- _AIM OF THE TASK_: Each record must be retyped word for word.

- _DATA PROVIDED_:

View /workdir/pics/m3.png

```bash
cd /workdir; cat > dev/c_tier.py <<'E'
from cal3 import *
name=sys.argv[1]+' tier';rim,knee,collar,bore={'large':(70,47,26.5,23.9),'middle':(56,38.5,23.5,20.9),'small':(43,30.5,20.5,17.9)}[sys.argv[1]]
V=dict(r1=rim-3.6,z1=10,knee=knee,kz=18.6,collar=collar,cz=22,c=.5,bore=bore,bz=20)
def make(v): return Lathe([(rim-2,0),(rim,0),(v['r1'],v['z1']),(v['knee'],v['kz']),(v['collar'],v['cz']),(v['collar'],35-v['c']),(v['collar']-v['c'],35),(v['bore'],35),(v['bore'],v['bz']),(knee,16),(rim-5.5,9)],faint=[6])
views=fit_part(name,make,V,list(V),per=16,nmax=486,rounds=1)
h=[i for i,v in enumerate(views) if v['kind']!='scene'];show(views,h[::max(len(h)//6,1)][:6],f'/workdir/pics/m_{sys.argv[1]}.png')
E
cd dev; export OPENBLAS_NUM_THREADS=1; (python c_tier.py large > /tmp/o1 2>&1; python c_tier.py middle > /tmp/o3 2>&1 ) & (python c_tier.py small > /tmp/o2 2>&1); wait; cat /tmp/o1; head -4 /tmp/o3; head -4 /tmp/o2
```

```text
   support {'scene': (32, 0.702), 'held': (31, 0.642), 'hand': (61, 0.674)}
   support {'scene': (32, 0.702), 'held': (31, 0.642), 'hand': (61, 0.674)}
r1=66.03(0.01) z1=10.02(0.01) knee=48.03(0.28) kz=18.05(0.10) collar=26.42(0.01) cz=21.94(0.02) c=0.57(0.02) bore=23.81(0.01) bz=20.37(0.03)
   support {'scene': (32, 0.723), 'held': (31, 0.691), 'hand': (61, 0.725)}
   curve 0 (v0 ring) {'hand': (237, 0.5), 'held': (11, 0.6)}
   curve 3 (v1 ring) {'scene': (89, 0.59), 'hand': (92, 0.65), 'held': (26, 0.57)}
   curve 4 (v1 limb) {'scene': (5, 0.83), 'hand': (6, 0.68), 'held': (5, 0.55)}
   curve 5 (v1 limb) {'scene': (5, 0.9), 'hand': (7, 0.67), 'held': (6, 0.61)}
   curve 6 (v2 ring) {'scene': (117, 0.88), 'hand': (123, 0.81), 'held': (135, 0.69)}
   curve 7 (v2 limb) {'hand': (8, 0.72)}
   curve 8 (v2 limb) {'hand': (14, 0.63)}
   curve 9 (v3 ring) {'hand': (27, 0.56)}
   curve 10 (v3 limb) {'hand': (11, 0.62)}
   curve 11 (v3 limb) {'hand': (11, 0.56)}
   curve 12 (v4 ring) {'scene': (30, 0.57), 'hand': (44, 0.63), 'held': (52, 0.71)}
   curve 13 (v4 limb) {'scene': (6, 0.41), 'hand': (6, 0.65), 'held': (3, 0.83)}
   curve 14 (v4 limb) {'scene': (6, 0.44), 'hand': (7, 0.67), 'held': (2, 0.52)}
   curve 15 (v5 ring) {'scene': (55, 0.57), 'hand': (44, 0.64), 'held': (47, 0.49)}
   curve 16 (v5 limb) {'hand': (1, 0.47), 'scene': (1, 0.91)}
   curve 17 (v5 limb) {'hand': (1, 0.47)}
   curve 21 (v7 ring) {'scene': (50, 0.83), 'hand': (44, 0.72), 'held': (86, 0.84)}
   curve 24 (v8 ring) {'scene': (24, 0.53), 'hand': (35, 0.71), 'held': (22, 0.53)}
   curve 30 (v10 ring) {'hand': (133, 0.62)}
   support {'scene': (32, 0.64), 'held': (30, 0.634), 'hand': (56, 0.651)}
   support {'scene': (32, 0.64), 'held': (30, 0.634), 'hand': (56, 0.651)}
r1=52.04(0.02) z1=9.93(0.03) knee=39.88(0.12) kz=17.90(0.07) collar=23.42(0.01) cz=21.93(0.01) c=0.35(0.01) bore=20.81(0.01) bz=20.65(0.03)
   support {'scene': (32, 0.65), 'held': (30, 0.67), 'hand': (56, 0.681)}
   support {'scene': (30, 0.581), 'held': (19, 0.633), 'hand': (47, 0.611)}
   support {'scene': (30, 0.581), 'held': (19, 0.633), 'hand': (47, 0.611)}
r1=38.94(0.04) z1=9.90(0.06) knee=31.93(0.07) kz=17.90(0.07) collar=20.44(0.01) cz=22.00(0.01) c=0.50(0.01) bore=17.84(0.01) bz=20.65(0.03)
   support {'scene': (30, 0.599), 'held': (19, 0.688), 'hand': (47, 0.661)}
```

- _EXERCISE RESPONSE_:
View /workdir/pics/m3.png

```bash
cd /workdir; cat > dev/c_tier.py <<'E'
from cal3 import *
name=sys.argv[1]+' tier';rim,knee,collar,bore={'large':(70,47,26.5,23.9),'middle':(56,38.5,23.5,20.9),'small':(43,30.5,20.5,17.9)}[sys.argv[1]]
V=dict(r1=rim-3.6,z1=10,knee=knee,kz=18.6,collar=collar,cz=22,c=.5,bore=bore,bz=20)
def make(v): return Lathe([(rim-2,0),(rim,0),(v['r1'],v['z1']),(v['knee'],v['kz']),(v['collar'],v['cz']),(v['collar'],35-v['c']),(v['collar']-v['c'],35),(v['bore'],35),(v['bore'],v['bz']),(knee,16),(rim-5.5,9)],faint=[6])
views=fit_part(name,make,V,list(V),per=16,nmax=486,rounds=1)
h=[i for i,v in enumerate(views) if v['kind']!='scene'];show(views,h[::max(len(h)//6,1)][:6],f'/workdir/pics/m_{sys.argv[1]}.png')
E
cd dev; export OPENBLAS_NUM_THREADS=1; (python c_tier.py large > /tmp/o1 2>&1; python c_tier.py middle > /tmp/o3 2>&1 ) & (python c_tier.py small > /tmp/o2 2>&1); wait; cat /tmp/o1; head -4 /tmp/o3; head -4 /tmp/o2
```

```text
   support {'scene': (32, 0.702), 'held': (31, 0.642), 'hand': (61, 0.674)}
   support {'scene': (32, 0.702), 'held': (31, 0.642), 'hand': (61, 0.674)}
r1=66.03(0.01) z1=10.02(0.01) knee=48.03(0.28) kz=18.05(0.10) collar=26.42(0.01) cz=21.94(0.02) c=0.57(0.02) bore=23.81(0.01) bz=20.37(0.03)
   support {'scene': (32, 0.723), 'held': (31, 0.691), 'hand': (61, 0.725)}
   curve 0 (v0 ring) {'hand': (237, 0.5), 'held': (11, 0.6)}
   curve 3 (v1 ring) {'scene': (89, 0.59), 'hand': (92, 0.65), 'held': (26, 0.57)}
   curve 4 (v1 limb) {'scene': (5, 0.83), 'hand': (6, 0.68), 'held': (5, 0.55)}
   curve 5 (v1 limb) {'scene': (5, 0.9), 'hand': (7, 0.67), 'held': (6, 0.61)}
   curve 6 (v2 ring) {'scene': (117, 0.88), 'hand': (123, 0.81), 'held': (135, 0.69)}
   curve 7 (v2 limb) {'hand': (8, 0.72)}
   curve 8 (v2 limb) {'hand': (14, 0.63)}
   curve 9 (v3 ring) {'hand': (27, 0.56)}
   curve 10 (v3 limb) {'hand': (11, 0.62)}
   curve 11 (v3 limb) {'hand': (11, 0.56)}
   curve 12 (v4 ring) {'scene': (30, 0.57), 'hand': (44, 0.63), 'held': (52, 0.71)}
   curve 13 (v4 limb) {'scene': (6, 0.41), 'hand': (6, 0.65), 'held': (3, 0.83)}
   curve 14 (v4 limb) {'scene': (6, 0.44), 'hand': (7, 0.67), 'held': (2, 0.52)}
   curve 15 (v5 ring) {'scene': (55, 0.57), 'hand': (44, 0.64), 'held': (47, 0.49)}
   curve 16 (v5 limb) {'hand': (1, 0.47), 'scene': (1, 0.91)}
   curve 17 (v5 limb) {'hand': (1, 0.47)}
   curve 21 (v7 ring) {'scene': (50, 0.83), 'hand': (44, 0.72), 'held': (86, 0.84)}
   curve 24 (v8 ring) {'scene': (24, 0.53), 'hand': (35, 0.71), 'held': (22, 0.53)}
   curve 30 (v10 ring) {'hand': (133, 0.62)}
   support {'scene': (32, 0.64), 'held': (30, 0.634), 'hand': (56, 0.651)}
   support {'scene': (32, 0.64), 'held': (30, 0.634), 'hand': (56, 0.651)}
r1=52.04(0.02) z1=9.93(0.03) knee=39.88(0.12) kz=17.90(0.07) collar=23.42(0.01) cz=21.93(0.01) c=0.35(0.01) bore=20.81(0.01) bz=20.65(0.03)
   support {'scene': (32, 0.65), 'held': (30, 0.67), 'hand': (56, 0.681)}
   support {'scene': (30, 0.581), 'held': (19, 0.633), 'hand': (47, 0.611)}
   support {'scene': (30, 0.581), 'held': (19, 0.633), 'hand': (47, 0.611)}
r1=38.94(0.04) z1=9.90(0.06) knee=31.93(0.07) kz=17.90(0.07) collar=20.44(0.01) cz=22.00(0.01) c=0.50(0.01) bore=17.84(0.01) bz=20.65(0.03)
   support {'scene': (30, 0.599), 'held': (19, 0.688), 'hand': (47, 0.661)}
```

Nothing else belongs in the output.